Q. The recipes you include in the book leave a lot of scope for experimentation. How often do you get to experiment in the kitchen?
A. That was the basic idea — I wanted the reader to feel “Hey, this is easy” or may be say “Hmm, may be I can add a dash of rose water to this salad dressing — worth trying”. I do experiment all the time. For me, almost every evening after work begins with standing before the fridge and figuring out what kind of salad can go on the table in the next 10 minutes or what kind of marinade do I use for chicken for next day’s dinner.
Q. Have you been a foodie yourself? What memories do you have of food when you were growing up?
A. I used to sit on the window sill in the kitchen and watch my elder sister cook when I was a kid. I’ve grown up on food observation classes.
I am a foodie in the sense of wanting to eat food that keeps its basic flavours — where you can taste every ingredient, fill the mouth with its textures and not have it cloaked in fat or too many spices.
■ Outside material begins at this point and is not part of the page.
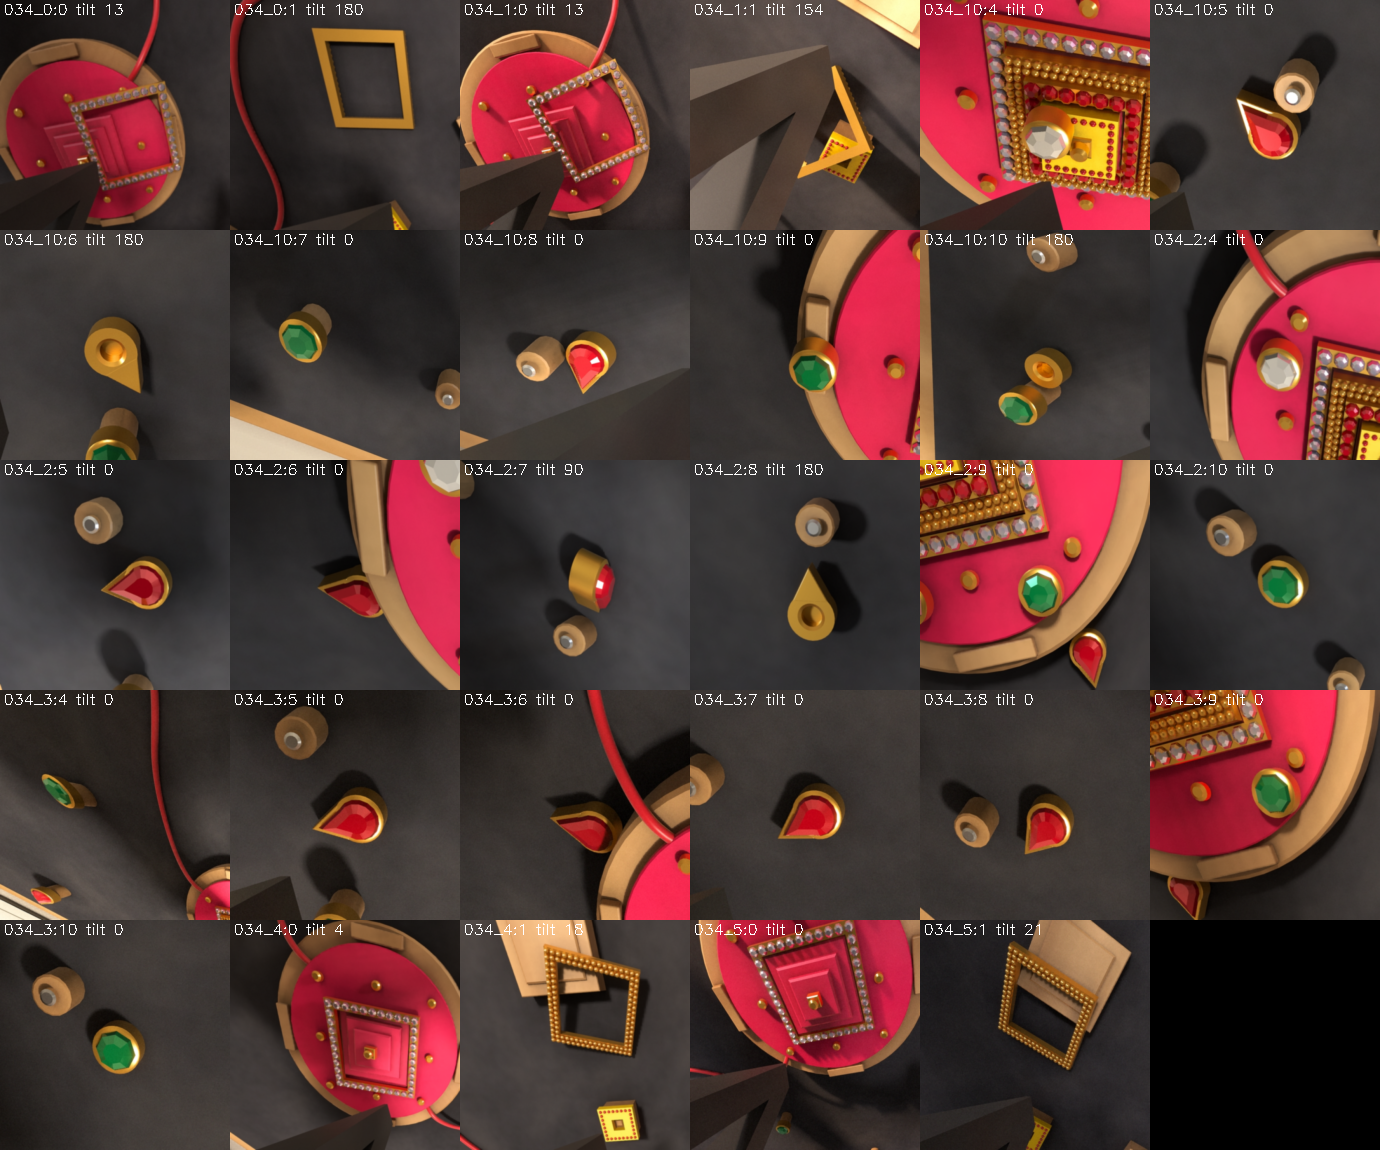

Q. How difficult it is to rustle up something to suit the different tastebuds (of different generations) at home? It must be tough to achieve consensus on a specific cuisine?
A. Yes, it’s tough. Consensus on cuisine is not difficult as much as getting everyone to eat veggies is. But we manage by making sure that there is at least one dish which everyone will like. You can’t go wrong with roast chicken or sukhi urad daal which tastes piquant like chaat.
Q. What are your own perennial favourite cuisines?
A. Thai and Japanese. But, at the end of the day, I am a very moong ki daal and chawal person.
Q. Some of your favourite writers on food?
A. Ruth Reichl, Peter Mayle, Rob Walsh — I think they all are amazing.
Q. Do you think the space for culinary writing in India has evolved over the years?
A. It’s been varied and slow — there is so much that can be done to fill this space. Indian food itself has a vast, unending reservoir waiting to be explored — we’ve only just begun.
Q. What are you currently working on?
A. Toying with a couple of ideas. Research is on.